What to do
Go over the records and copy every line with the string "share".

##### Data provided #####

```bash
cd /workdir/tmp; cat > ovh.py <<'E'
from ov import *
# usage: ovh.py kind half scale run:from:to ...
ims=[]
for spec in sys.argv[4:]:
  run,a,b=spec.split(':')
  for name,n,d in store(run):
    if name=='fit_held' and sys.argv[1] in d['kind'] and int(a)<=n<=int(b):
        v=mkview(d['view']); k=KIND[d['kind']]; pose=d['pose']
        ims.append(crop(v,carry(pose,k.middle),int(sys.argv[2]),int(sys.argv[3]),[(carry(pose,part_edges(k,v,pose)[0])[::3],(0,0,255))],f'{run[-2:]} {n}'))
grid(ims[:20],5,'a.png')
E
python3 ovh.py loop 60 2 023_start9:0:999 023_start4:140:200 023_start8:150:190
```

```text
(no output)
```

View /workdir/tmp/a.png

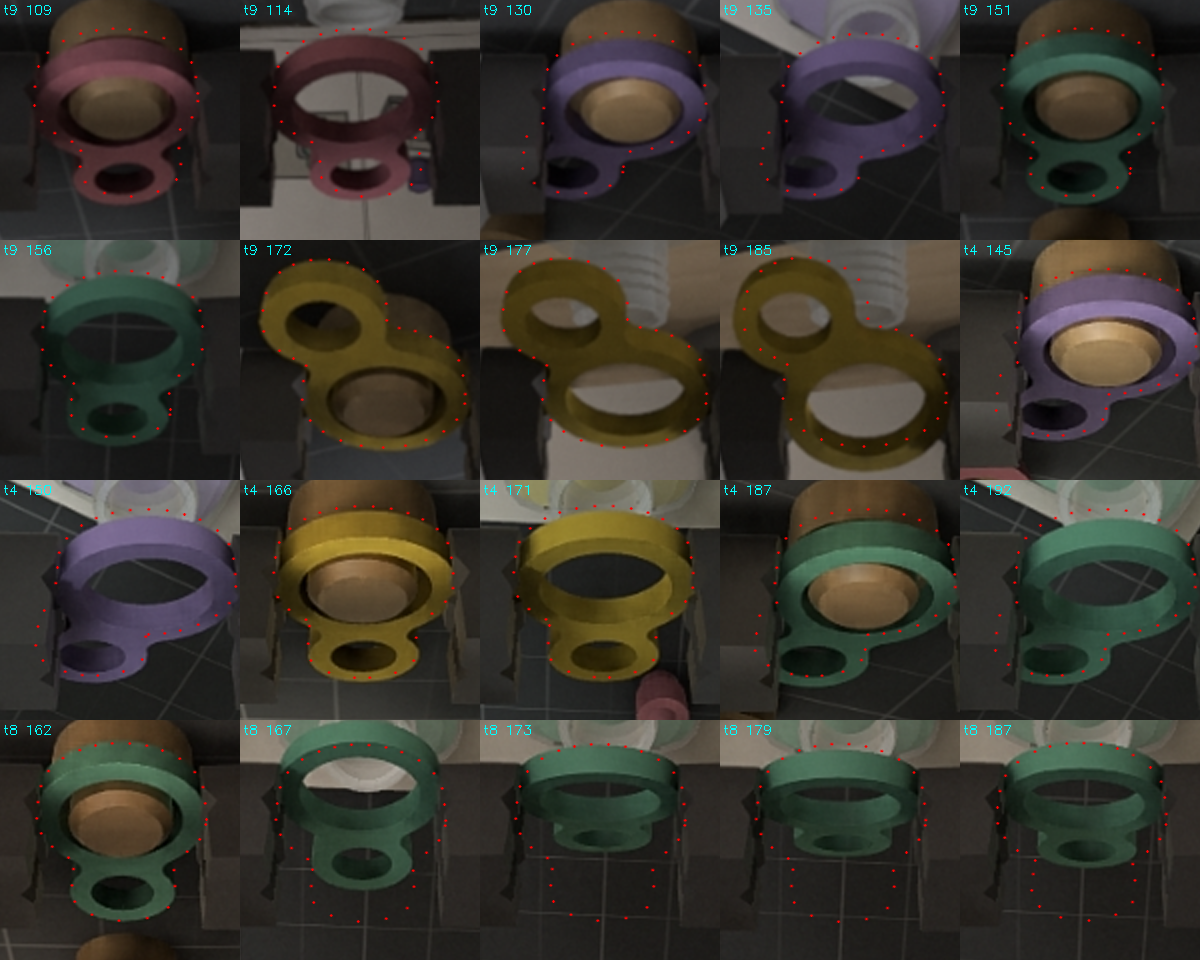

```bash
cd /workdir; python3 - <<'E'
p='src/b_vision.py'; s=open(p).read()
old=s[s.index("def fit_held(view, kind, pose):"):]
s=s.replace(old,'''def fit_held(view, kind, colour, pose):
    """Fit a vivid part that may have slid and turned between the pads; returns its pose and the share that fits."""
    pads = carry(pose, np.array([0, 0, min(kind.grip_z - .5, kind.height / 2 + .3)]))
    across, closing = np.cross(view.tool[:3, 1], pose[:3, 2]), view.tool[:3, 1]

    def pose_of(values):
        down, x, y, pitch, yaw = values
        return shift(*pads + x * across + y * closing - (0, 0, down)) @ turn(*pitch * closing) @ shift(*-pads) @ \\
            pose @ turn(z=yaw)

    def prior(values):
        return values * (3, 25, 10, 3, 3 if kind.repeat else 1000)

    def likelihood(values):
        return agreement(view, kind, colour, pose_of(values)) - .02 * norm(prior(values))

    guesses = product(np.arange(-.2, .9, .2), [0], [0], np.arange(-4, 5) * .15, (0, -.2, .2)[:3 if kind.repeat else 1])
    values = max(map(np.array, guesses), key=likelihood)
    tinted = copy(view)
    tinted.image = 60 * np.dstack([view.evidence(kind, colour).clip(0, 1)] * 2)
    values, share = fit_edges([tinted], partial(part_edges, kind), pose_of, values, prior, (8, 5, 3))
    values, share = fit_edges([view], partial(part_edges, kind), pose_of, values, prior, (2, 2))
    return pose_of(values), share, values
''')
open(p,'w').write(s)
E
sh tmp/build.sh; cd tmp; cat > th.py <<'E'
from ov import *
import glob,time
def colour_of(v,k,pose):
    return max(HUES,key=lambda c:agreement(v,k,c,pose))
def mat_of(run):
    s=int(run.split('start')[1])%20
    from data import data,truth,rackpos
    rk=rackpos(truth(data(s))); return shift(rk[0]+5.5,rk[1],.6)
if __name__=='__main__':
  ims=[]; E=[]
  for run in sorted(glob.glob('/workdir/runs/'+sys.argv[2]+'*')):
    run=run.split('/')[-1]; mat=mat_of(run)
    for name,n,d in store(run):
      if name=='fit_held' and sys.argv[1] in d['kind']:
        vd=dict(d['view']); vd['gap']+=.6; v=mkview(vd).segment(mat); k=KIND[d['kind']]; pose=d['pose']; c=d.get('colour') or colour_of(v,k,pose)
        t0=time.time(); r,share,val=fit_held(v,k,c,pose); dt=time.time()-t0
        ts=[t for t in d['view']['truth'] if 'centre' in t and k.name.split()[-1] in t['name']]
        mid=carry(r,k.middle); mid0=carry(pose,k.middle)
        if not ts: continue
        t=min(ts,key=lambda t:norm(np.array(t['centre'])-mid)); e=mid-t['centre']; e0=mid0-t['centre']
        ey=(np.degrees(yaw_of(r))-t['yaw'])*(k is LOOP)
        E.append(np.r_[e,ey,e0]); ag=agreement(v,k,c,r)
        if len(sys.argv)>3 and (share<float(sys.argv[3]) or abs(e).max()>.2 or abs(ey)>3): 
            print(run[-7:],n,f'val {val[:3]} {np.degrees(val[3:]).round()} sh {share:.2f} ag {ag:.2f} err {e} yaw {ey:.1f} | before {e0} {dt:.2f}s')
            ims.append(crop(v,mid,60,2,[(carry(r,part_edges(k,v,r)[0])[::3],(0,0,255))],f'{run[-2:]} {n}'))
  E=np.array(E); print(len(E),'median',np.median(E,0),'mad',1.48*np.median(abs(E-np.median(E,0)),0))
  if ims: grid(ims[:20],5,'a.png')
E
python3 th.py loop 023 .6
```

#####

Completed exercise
    """Fit a vivid part that may have slid and turned between the pads; returns its pose and the share that fits."""
    values, share = fit_edges([tinted], partial(part_edges, kind), pose_of, values, prior, (8, 5, 3))
    values, share = fit_edges([view], partial(part_edges, kind), pose_of, values, prior, (2, 2))
    return pose_of(values), share, values
        t0=time.time(); r,share,val=fit_held(v,k,c,pose); dt=time.time()-t0
        if len(sys.argv)>3 and (share<float(sys.argv[3]) or abs(e).max()>.2 or abs(ey)>3): 
            print(run[-7:],n,f'val {val[:3]} {np.degrees(val[3:]).round()} sh {share:.2f} ag {ag:.2f} err {e} yaw {ey:.1f} | before {e0} {dt:.2f}s')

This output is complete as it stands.